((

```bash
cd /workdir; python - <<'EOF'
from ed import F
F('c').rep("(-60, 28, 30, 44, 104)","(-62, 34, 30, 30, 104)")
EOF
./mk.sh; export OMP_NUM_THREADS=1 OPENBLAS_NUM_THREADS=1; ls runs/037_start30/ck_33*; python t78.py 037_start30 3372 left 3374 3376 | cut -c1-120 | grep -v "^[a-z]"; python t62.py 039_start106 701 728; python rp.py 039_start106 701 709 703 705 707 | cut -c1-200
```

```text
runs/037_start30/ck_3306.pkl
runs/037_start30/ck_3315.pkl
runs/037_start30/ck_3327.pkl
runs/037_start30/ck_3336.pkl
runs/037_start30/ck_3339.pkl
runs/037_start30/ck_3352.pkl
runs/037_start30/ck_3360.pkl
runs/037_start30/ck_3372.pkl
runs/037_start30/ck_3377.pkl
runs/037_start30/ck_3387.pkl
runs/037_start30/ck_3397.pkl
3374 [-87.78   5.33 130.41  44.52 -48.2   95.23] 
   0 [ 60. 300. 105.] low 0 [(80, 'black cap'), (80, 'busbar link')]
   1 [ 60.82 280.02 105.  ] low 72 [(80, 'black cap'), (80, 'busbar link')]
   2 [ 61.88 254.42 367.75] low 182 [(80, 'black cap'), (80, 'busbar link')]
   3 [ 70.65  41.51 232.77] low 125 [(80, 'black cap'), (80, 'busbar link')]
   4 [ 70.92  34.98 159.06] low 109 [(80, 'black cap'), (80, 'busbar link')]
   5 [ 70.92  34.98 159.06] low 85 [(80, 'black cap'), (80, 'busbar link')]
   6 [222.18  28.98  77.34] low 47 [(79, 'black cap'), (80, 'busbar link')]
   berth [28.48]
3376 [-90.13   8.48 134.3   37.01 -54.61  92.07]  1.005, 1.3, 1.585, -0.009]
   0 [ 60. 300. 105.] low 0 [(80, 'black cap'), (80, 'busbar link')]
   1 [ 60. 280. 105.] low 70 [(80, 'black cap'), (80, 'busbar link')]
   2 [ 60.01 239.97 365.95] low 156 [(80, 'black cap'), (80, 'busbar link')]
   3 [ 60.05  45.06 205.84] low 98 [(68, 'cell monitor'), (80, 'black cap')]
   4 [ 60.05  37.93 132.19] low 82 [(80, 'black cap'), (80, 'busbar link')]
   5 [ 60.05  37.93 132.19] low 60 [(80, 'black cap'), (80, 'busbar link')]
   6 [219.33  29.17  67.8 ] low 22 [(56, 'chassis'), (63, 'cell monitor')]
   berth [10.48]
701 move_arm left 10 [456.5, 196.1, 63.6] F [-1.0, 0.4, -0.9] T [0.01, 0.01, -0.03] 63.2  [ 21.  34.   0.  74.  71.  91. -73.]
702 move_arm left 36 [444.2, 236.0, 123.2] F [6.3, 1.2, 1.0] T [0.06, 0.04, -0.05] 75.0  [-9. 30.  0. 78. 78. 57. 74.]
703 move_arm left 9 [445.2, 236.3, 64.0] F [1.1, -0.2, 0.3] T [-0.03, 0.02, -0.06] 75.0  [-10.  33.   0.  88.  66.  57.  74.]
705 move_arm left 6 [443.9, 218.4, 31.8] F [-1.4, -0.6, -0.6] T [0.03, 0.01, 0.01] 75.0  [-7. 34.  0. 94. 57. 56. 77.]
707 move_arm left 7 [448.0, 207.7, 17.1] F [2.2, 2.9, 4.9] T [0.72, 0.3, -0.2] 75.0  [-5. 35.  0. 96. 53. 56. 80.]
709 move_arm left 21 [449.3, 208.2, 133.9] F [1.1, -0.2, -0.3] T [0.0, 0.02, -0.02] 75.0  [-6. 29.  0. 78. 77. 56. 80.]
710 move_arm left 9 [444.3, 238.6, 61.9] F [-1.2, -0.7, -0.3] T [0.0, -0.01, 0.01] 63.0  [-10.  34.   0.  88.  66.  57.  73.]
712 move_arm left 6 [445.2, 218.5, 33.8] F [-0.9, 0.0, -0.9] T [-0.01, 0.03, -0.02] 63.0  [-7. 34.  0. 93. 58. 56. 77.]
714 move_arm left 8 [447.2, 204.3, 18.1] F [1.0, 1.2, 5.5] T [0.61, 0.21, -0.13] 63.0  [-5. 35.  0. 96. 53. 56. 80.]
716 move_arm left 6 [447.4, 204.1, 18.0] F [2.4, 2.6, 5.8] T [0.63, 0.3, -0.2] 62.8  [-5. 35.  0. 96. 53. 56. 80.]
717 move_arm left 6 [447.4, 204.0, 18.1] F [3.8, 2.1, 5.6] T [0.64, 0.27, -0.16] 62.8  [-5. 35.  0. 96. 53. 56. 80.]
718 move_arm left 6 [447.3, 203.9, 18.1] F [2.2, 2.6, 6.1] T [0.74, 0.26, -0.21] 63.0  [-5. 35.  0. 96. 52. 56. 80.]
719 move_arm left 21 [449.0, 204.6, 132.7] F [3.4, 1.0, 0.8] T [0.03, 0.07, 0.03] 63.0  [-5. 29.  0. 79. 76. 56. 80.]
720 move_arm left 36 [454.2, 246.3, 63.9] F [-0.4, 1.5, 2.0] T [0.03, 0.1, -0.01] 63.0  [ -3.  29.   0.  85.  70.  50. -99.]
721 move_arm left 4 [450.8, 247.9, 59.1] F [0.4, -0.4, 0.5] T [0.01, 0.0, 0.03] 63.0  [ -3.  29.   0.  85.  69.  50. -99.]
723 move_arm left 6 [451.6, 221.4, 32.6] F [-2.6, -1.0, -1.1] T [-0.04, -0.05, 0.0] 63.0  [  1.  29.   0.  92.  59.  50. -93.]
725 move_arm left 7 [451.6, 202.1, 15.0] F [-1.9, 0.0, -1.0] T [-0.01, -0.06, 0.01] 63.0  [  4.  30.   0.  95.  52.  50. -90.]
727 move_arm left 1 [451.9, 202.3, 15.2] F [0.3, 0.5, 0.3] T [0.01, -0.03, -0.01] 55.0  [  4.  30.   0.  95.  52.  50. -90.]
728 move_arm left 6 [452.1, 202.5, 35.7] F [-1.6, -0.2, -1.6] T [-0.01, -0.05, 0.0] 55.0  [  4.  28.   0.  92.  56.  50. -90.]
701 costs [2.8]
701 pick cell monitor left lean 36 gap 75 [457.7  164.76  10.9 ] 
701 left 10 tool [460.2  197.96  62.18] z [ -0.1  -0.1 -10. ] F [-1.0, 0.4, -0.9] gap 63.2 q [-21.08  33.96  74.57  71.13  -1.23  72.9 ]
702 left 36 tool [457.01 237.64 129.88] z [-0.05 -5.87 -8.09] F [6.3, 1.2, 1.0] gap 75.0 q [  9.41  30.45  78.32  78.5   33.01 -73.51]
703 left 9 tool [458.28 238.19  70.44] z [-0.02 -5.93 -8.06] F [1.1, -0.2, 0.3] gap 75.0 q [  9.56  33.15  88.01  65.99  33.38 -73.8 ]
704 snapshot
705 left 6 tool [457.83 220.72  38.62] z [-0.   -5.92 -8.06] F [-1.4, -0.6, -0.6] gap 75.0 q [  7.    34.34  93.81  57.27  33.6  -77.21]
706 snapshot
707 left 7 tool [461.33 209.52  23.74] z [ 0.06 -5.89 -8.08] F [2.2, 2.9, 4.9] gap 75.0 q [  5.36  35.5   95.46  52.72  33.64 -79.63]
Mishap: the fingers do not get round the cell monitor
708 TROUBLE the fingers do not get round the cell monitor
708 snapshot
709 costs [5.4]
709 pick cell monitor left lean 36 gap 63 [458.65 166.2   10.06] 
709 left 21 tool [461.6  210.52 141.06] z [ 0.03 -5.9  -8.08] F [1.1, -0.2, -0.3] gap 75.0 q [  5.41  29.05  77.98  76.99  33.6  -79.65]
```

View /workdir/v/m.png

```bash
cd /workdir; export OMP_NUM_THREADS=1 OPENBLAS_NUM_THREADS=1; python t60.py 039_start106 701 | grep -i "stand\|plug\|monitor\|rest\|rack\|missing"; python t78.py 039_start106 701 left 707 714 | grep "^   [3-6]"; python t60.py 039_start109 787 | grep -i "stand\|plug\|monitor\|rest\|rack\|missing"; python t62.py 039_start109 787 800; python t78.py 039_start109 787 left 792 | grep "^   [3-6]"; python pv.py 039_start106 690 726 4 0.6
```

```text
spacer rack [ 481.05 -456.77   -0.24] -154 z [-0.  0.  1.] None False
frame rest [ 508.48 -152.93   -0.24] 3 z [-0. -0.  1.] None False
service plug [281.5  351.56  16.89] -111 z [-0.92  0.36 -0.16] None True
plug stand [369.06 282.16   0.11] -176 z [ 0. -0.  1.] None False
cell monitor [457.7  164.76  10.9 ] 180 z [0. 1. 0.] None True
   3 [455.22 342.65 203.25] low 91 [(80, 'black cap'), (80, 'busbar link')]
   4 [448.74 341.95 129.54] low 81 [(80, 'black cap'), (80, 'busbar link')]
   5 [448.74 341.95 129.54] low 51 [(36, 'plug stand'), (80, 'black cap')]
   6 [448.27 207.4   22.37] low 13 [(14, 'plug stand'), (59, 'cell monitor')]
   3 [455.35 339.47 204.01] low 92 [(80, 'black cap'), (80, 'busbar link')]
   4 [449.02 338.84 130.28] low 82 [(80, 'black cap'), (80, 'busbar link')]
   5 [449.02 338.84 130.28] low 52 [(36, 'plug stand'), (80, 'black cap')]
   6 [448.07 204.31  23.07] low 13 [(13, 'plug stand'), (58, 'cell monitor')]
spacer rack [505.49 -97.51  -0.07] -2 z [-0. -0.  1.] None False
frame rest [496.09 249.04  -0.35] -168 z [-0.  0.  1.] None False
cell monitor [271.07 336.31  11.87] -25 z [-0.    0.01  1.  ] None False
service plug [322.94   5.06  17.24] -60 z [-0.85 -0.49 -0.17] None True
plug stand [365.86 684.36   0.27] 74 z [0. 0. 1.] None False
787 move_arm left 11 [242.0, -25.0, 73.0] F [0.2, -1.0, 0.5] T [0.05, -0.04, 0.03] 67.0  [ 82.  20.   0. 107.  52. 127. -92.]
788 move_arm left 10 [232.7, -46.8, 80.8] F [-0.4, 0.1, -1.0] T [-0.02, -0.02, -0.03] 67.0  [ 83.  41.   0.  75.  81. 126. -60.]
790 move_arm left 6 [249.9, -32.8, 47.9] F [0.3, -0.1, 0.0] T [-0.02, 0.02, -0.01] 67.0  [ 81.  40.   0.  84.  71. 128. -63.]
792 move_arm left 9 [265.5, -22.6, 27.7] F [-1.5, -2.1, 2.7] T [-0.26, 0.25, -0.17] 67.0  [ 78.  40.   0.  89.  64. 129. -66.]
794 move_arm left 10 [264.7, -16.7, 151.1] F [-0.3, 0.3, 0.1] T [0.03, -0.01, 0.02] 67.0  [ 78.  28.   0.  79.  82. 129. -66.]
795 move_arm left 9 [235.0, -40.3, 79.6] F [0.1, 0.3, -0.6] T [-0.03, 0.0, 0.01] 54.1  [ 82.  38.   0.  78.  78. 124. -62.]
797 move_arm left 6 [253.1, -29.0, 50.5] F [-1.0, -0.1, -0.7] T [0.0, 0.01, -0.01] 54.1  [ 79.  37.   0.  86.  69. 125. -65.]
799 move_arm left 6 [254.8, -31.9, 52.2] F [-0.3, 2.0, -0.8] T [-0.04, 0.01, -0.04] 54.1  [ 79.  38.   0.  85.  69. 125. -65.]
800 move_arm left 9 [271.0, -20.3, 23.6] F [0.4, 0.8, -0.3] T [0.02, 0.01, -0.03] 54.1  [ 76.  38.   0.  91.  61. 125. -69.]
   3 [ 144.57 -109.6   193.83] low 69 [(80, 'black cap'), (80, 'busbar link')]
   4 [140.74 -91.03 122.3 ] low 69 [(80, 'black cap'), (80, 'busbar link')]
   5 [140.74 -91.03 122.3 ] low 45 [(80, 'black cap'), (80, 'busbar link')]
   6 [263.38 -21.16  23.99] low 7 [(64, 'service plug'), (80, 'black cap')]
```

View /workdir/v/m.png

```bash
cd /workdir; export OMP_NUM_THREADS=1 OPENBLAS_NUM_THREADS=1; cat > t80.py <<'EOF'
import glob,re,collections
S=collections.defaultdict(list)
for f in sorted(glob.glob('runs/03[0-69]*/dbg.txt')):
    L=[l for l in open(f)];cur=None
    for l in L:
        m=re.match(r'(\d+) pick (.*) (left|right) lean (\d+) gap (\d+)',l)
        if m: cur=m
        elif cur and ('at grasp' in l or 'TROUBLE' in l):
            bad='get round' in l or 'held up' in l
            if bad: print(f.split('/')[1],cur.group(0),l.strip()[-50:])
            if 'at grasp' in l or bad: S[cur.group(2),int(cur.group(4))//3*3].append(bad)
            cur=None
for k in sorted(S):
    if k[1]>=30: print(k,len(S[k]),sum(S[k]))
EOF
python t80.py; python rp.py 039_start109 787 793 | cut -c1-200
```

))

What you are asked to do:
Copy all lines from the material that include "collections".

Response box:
import glob,re,collections
S=collections.defaultdict(list)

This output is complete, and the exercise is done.